Tuesday takes us to The 11th Green. After the death of his father from a heart attack, journalist Jeremy Rudd (Campbell Scott of Amazing Spider Man 2) is summoned to the exclusive California golf resort where his father lived. Though estranged from his father for two decades, he is now forced to learn about the man's secretive legacy in classified aerospace programs. While his romantic attraction to his father's former assistant Laurie (Agnes Bruckner of Murder By Numbers) challenges his judgment, he is further tested when his father's protégé Jacobsen (Currie Graham), a charming but shifty intelligence operative, offers him several astonishing reels of film purporting to document the U.S. Governments interactions with extraterrestrials five decades earlier.

On Wednesday, MIFF will premiere the digital restoration of Latcho Drom, the one "rediscovery," or classic film, in this year's festival. Theatrically released in 1993, Latcho Drom ("Safe Journey") is a documentary, but not in the conventional sense, as it contains little dialogue and no interviews. Rather, it is the story of the Roma, the people more commonly and pejoratively called "gypsies," told entirely through music and dance. With one spectacularly staged visual sequence and jaw-dropping performance after another, the film literally follows the trail of the Roma through India, Egypt, Turkey, Romania, Hungary, Slovakia, France, and Spain.

On Thursday, July 16, the festival concludes with the Northeastern premiere of The Last Shift, which is certainly an appropriate title for a closing night feature. In the film, white, Midwestern everyman Stanley (Richard Jenkins, nominated for Oscars for The Shape Of Water and The Visitor) is retiring after 38 reasonably proud years working in fast food. When asked to train his replacement Jevon (Shane Paul McGhie), an aspiring black journalist on probation, Stanley discovers uncomfortable truths about himself and the society in which he lives. Warm and unflashy, The Last Shift is a smart, quiet film that refuses pat answers and deeply engages the viewer.

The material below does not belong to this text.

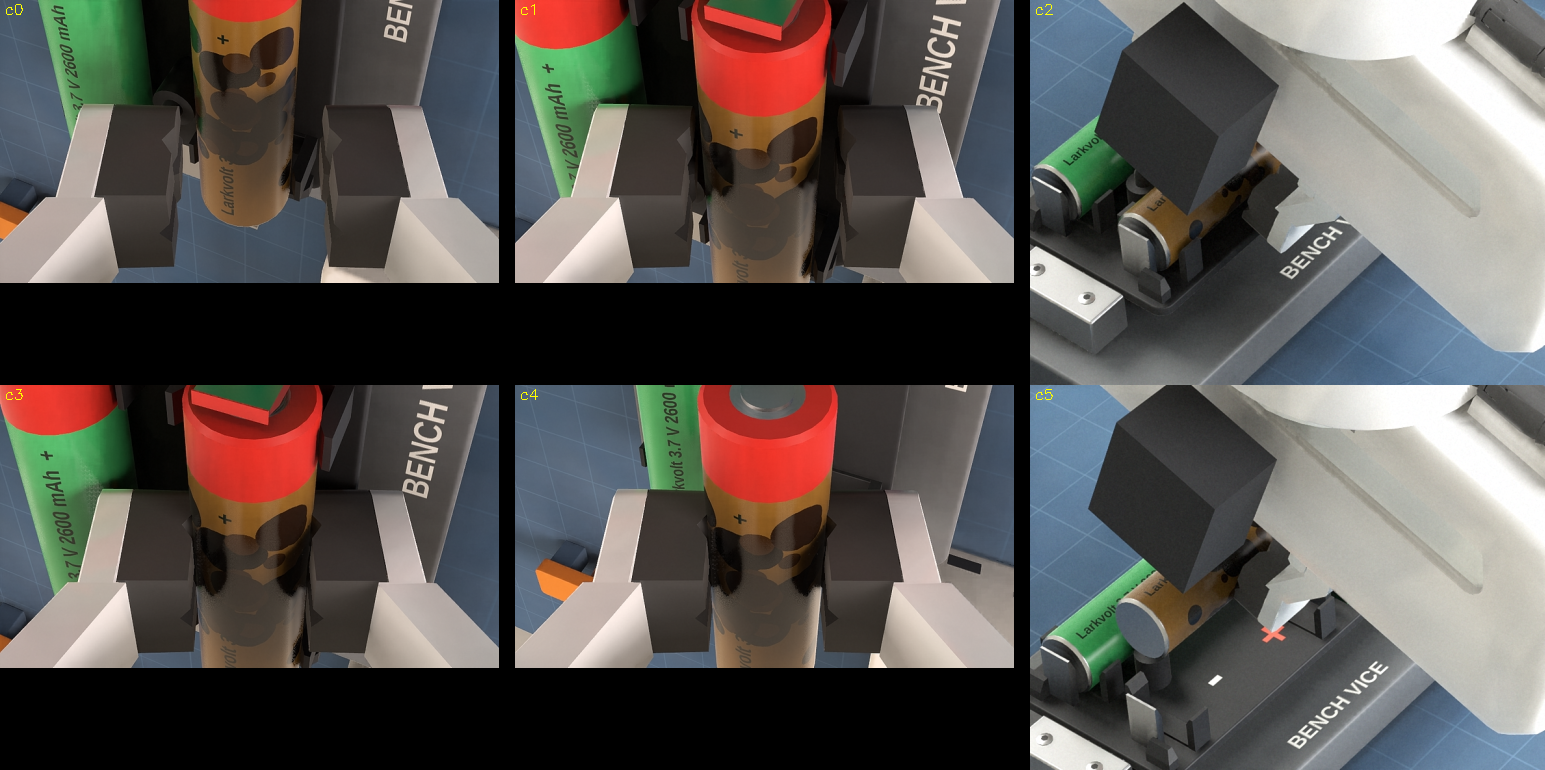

Besides the films shown at the drive-in, MIFF will also present two other features, both documentaries, exclusively online. They are Actually, Iconic: Richard Estes, which profiles the seminal "photorealist" painter and Portland resident of that name, and Represent, which follows three Midwestern women of different ages, races, income levels, and political affiliations who each try to break into politics by running for office in her hometown. You can watch both films, along with the eight Maine Shorts and ten Shorts from Away, at any time during the festival at www.miff.org. The two compilations of shorts, which come to nearly 70 minutes and just over two hours, respectively, were described in articles in previous issues of Summertime, linked above.